Meaning? Meaning in a nutshell he has these traits that are persistent in nature (since crawling age at least) and consistent with Autism Spectrum yet do not prevent him from functioning. And more importantly! it meant a chance for this glorious 504 plan we had heard of, this way of taking ALL of Ayden into consideration and making some tweeks to his day to help him better mesh with the chaos of school.

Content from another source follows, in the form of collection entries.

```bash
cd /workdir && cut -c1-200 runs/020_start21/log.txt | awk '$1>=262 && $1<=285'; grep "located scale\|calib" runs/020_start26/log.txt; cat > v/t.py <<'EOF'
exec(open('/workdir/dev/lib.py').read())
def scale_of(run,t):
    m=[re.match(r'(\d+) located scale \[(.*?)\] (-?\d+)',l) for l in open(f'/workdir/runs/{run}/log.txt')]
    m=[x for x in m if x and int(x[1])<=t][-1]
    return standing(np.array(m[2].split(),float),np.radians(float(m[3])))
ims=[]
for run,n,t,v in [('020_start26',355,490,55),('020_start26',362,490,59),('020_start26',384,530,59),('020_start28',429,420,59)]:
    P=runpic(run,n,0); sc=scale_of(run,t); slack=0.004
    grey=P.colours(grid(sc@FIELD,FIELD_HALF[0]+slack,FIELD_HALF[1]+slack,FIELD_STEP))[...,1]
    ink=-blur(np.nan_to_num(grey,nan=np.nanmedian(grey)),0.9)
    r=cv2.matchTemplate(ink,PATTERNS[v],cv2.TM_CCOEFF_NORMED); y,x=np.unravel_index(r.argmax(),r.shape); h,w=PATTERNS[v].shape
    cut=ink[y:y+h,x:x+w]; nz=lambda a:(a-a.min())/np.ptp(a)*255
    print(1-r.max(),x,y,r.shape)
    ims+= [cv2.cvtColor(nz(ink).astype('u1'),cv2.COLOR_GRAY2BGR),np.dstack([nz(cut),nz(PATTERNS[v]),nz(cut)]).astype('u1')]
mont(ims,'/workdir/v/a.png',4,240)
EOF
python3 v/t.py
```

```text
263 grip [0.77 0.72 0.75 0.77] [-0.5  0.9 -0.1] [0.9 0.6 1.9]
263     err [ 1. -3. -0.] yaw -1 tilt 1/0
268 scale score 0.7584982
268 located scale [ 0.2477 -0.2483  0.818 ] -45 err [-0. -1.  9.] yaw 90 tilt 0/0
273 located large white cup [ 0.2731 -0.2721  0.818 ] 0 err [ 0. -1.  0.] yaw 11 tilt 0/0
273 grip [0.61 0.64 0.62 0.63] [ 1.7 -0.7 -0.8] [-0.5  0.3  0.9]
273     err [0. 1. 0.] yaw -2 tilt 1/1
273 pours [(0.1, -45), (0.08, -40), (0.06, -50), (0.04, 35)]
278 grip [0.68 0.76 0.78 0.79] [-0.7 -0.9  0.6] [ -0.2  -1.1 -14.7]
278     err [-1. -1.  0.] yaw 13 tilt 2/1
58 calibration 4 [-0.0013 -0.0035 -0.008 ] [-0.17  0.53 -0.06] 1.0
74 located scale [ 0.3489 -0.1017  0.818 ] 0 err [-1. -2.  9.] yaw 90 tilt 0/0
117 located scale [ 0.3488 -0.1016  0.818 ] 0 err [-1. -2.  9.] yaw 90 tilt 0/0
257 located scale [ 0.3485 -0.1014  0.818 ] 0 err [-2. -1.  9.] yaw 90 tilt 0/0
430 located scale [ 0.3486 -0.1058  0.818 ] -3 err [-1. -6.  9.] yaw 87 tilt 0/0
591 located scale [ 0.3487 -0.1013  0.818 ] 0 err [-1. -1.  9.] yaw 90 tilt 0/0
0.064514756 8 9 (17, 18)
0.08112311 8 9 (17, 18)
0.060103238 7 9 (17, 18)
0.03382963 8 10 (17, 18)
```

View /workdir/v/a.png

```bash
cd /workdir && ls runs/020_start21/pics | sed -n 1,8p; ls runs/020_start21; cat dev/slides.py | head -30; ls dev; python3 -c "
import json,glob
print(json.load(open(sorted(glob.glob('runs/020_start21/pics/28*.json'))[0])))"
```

That was in the fall of 2012 - The day before his first day of 5th grade. Did it help? Well, by the end of the school year we had his 2 teachers unable to get their mind around why he still was doing certain things despite the 504. And all I could do was shake my head. BECAUSE IT'S PERVASIVE> but they want the 504 to Fix him, make him pass the State Tests, and get him ready for the vigor of Middle School. They actually spent so much time freaking him out about the State Tests and how much harder middle school would be compared to what they wanted that his hair fell out. Stress induced alopecia. A patch in the center of his eyebrow and a dime size circle on the back of his head.
Year one with the diagnosis and 504 - are we any better? nope. Are we any worse? nope. I still feel the same sense of: thousands of dollars in degrees between the lot of them and somehow it is proven over and over how little they know about how to address this in their classroom, and even worse are no longer permitted or empowered to make those decisions case by case student by student. Nope, you must have an IEP or 504 to alter the "program" as seen fit by Albany & the Dept of Education. And even that only helps so much. Hard to fathom how a pandemic that affects 1 in 85 of your boys somehow is not getting the recognition or research it needs and nor are the very educators that will be with your kids, when all tallied up for way more hours a day in their 12 years of school than YOU will see them.
I am so very passionate about this subject & the children who could be left behind in No Child Left Behind. On my best days I want to change the world on this topic, On my worst days I am overwhelmed and frazzled. But I am NEVER defeated, as every morning I watch my son gather himself for another day in that landmine of triggers called school with a smile as big as his face, ready to "try again"...so Shall I.
I believe in Power in Numbers, share what you know, ask what you don't, & just be comforted knowing you do not trek this road alone. And above all else, laugh.